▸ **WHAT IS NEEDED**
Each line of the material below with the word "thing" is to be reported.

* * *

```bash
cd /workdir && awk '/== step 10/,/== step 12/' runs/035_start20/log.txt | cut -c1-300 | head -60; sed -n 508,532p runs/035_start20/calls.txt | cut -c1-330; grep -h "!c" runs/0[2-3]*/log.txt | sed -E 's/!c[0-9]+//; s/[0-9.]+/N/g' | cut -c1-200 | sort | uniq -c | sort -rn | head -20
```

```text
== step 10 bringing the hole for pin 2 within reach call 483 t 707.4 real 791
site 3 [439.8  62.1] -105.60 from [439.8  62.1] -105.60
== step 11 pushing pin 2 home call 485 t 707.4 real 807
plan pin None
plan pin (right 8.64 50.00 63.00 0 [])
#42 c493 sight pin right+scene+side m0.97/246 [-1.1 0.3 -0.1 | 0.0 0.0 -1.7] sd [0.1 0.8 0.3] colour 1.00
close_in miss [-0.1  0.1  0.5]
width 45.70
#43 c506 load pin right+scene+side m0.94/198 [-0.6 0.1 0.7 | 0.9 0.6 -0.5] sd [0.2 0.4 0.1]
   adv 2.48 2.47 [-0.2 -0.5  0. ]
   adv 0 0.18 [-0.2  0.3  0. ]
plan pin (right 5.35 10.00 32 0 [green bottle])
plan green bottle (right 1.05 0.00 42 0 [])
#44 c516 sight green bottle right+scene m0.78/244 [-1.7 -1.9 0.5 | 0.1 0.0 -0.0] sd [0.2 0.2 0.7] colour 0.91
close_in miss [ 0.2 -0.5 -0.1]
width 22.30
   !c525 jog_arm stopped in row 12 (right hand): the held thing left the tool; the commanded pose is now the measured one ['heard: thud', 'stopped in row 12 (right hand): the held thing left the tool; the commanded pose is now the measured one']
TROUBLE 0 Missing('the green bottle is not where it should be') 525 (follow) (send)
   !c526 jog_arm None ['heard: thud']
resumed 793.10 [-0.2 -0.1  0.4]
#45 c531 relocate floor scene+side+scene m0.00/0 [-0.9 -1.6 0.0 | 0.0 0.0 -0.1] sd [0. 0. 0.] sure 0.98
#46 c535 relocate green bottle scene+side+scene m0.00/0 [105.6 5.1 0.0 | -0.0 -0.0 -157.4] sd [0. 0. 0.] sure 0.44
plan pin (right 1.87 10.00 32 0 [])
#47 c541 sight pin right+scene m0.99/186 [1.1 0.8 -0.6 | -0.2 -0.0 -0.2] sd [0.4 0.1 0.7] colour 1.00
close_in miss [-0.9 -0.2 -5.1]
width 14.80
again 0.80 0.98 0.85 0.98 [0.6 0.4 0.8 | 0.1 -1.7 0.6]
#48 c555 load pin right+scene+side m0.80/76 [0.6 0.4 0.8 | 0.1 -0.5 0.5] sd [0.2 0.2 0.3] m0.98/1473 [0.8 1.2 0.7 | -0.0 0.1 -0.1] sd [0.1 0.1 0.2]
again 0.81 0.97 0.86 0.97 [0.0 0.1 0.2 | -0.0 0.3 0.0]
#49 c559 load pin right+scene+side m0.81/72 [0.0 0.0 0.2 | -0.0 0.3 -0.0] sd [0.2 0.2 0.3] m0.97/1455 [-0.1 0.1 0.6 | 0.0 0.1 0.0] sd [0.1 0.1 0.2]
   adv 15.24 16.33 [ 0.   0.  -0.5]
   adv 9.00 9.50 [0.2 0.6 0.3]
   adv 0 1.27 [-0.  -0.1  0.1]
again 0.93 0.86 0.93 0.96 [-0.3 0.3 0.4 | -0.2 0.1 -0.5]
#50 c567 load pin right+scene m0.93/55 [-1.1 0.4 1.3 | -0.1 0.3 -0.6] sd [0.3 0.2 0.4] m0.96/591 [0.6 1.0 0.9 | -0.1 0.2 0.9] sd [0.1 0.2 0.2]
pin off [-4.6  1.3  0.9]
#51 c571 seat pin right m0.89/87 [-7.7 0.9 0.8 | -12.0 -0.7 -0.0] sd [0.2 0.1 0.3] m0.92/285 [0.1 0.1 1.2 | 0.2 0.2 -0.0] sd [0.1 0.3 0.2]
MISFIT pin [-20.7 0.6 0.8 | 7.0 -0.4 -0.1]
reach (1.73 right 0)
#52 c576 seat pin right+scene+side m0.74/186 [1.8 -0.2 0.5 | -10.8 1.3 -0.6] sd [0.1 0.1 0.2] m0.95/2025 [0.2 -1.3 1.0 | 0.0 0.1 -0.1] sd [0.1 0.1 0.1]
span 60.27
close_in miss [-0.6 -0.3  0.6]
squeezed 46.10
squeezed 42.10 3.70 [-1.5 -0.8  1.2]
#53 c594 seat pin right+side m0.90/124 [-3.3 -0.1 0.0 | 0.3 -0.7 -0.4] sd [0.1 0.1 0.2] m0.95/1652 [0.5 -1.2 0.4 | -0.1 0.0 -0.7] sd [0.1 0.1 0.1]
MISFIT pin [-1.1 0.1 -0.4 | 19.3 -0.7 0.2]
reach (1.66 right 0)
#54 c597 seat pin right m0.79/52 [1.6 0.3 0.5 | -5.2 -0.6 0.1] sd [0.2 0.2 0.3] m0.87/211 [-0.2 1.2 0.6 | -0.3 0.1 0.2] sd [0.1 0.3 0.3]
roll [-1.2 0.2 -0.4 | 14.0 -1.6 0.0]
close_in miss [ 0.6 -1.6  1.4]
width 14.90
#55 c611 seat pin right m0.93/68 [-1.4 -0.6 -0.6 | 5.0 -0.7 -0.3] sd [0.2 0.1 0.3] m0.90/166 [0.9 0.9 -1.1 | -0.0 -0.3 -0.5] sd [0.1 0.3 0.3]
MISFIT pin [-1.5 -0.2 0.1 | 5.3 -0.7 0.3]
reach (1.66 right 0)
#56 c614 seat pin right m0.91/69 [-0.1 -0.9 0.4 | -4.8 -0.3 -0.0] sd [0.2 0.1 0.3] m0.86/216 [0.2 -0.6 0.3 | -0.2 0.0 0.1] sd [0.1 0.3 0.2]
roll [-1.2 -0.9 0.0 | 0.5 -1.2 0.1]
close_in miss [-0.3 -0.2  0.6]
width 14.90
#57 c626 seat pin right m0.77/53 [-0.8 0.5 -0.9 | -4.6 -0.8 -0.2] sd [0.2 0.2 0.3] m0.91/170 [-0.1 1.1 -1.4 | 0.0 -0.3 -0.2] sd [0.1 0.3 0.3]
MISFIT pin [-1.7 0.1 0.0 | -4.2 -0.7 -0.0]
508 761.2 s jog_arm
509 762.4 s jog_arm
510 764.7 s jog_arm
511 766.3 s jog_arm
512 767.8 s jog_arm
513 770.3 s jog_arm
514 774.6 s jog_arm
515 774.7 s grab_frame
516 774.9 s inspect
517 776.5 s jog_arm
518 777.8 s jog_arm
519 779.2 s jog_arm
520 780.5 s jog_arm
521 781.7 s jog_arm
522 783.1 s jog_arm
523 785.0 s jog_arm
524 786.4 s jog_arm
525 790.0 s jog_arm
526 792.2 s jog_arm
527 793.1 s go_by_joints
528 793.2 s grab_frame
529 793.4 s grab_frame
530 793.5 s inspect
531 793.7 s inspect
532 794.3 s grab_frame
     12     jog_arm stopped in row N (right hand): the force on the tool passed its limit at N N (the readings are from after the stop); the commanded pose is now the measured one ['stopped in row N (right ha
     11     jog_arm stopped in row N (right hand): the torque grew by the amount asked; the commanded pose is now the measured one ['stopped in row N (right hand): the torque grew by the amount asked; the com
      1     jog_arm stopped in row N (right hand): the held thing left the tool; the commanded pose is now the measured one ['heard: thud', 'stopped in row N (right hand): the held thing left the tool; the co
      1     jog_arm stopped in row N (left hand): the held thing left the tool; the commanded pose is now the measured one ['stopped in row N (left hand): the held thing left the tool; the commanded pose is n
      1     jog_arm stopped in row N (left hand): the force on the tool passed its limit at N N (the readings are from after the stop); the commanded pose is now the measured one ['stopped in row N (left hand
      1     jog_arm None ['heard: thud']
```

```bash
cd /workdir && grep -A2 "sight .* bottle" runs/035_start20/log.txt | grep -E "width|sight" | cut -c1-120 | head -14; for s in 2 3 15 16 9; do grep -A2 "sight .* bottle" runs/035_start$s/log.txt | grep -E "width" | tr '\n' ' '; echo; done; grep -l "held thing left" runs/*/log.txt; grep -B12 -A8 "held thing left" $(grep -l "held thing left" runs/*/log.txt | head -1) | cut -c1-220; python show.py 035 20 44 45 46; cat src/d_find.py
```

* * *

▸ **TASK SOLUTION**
   !c525 jog_arm stopped in row 12 (right hand): the held thing left the tool; the commanded pose is now the measured one ['heard: thud', 'stopped in row 12 (right hand): the held thing left the tool; the commanded pose is now the measured one']
      1     jog_arm stopped in row N (right hand): the held thing left the tool; the commanded pose is now the measured one ['heard: thud', 'stopped in row N (right hand): the held thing left the tool; the co
      1     jog_arm stopped in row N (left hand): the held thing left the tool; the commanded pose is now the measured one ['stopped in row N (left hand): the held thing left the tool; the commanded pose is n
cd /workdir && grep -A2 "sight .* bottle" runs/035_start20/log.txt | grep -E "width|sight" | cut -c1-120 | head -14; for s in 2 3 15 16 9; do grep -A2 "sight .* bottle" runs/035_start$s/log.txt | grep -E "width" | tr '\n' ' '; echo; done; grep -l "held thing left" runs/*/log.txt; grep -B12 -A8 "held thing left" $(grep -l "held thing left" runs/*/log.txt | head -1) | cut -c1-220; python show.py 035 20 44 45 46; cat src/d_find.py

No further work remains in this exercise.